Monday, March 17, 2008

Smaller Classes Don't Close Learning Gap, Study Finds

By Jay Mathews
Washington Post Staff Writer
Monday, March 10, 2008; Page B02

For 20 years, a large study of class size in Tennessee, known as Project STAR, has raised hopes that reducing the number of children in inner-city classrooms to 17 or fewer would yield significant increases in achievement. It was by far the most authoritative finding in favor of reducing class size and was generally considered one of the most important educational studies of its time.

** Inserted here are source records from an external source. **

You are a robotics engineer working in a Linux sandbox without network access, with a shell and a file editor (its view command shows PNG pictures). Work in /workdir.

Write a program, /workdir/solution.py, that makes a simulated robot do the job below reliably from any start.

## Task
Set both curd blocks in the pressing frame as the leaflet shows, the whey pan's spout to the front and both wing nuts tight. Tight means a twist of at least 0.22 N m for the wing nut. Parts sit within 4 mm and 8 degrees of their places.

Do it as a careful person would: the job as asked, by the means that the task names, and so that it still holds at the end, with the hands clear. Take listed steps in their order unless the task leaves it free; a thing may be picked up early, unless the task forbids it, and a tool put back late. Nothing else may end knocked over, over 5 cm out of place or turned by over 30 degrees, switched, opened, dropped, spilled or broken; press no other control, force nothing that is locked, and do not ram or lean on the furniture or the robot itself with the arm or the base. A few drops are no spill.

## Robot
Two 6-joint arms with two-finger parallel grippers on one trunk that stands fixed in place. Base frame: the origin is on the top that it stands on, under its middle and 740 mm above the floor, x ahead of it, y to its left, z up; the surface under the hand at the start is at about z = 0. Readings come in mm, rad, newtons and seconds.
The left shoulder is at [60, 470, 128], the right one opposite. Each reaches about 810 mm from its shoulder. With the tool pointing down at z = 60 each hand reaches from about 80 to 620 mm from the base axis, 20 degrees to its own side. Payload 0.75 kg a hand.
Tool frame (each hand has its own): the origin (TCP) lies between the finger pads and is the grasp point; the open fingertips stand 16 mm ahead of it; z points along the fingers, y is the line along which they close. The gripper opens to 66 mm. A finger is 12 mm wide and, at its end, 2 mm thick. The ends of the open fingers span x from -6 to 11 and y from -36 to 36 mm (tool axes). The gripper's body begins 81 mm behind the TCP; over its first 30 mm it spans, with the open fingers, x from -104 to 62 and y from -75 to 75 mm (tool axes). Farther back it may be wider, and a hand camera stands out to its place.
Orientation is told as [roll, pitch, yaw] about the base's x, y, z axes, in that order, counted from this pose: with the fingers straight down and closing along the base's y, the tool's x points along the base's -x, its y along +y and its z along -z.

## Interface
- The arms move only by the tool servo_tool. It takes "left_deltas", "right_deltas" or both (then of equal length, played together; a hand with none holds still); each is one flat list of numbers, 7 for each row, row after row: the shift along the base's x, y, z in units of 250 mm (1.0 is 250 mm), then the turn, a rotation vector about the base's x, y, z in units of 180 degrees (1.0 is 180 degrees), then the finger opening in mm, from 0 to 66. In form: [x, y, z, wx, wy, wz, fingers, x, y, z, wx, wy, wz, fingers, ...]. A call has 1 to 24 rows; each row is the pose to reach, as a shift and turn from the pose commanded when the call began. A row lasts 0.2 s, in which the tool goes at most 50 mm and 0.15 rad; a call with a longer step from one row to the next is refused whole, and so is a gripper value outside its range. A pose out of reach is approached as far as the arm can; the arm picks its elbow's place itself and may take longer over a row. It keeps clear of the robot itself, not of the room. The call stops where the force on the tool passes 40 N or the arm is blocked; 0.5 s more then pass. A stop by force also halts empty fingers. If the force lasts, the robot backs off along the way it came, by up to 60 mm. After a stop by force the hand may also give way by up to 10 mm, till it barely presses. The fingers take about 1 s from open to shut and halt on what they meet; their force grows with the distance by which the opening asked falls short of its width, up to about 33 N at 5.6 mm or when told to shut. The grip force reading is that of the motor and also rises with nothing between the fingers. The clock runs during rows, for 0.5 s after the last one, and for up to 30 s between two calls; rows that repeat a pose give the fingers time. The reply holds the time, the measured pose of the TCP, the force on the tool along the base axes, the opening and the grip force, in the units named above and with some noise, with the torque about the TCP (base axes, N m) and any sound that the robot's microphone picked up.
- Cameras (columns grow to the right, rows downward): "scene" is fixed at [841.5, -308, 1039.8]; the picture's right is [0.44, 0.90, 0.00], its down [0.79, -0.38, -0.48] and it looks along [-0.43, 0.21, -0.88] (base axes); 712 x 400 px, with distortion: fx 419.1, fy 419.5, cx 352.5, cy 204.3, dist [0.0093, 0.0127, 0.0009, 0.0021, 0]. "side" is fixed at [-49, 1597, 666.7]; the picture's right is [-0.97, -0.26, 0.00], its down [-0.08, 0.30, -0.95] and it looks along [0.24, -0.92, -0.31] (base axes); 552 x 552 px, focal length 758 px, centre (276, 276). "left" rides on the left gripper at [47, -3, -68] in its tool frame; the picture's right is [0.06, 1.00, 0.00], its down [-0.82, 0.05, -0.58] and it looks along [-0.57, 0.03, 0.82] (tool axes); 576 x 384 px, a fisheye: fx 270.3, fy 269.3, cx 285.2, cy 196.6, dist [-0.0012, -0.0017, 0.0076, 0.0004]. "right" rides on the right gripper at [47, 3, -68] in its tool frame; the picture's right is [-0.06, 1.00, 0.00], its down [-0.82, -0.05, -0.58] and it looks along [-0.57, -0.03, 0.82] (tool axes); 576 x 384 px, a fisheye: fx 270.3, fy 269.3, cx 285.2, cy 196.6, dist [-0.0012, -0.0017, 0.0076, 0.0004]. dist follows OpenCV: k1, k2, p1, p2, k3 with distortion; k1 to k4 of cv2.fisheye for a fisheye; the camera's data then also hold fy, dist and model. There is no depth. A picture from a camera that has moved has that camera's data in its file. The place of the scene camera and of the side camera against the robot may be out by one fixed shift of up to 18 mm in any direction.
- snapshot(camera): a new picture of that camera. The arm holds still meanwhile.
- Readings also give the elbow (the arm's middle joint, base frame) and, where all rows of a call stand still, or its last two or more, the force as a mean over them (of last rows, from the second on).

But a Northwestern University researcher, looking closely at the same data on thousands of students from kindergarten through third grade in 79 schools, has concluded that high achievers benefited more from the small classes than low achievers. Since low-income students in urban neighborhoods have lower achievement, on average, than students from more affluent families, the finding in the March issue of Elementary School Journal contradicts assumptions that class size reduction might have a significant effect on the gap between rich and poor students.

Read more HERE


Anonymous said...

An article in today's USA Today (3/25)would seem to contradict this study although it does include the caveat that teachers also need to teach like they have a smaller class. It states that smaller classes allow teachers to forge relationships with students that increase learning. However if teachers don't do that and continue to teach as though their class is large the impact is minimal.

Anonymous said...

I can't find the link to the article online but it's on page 4 of the Life Section in today's edition.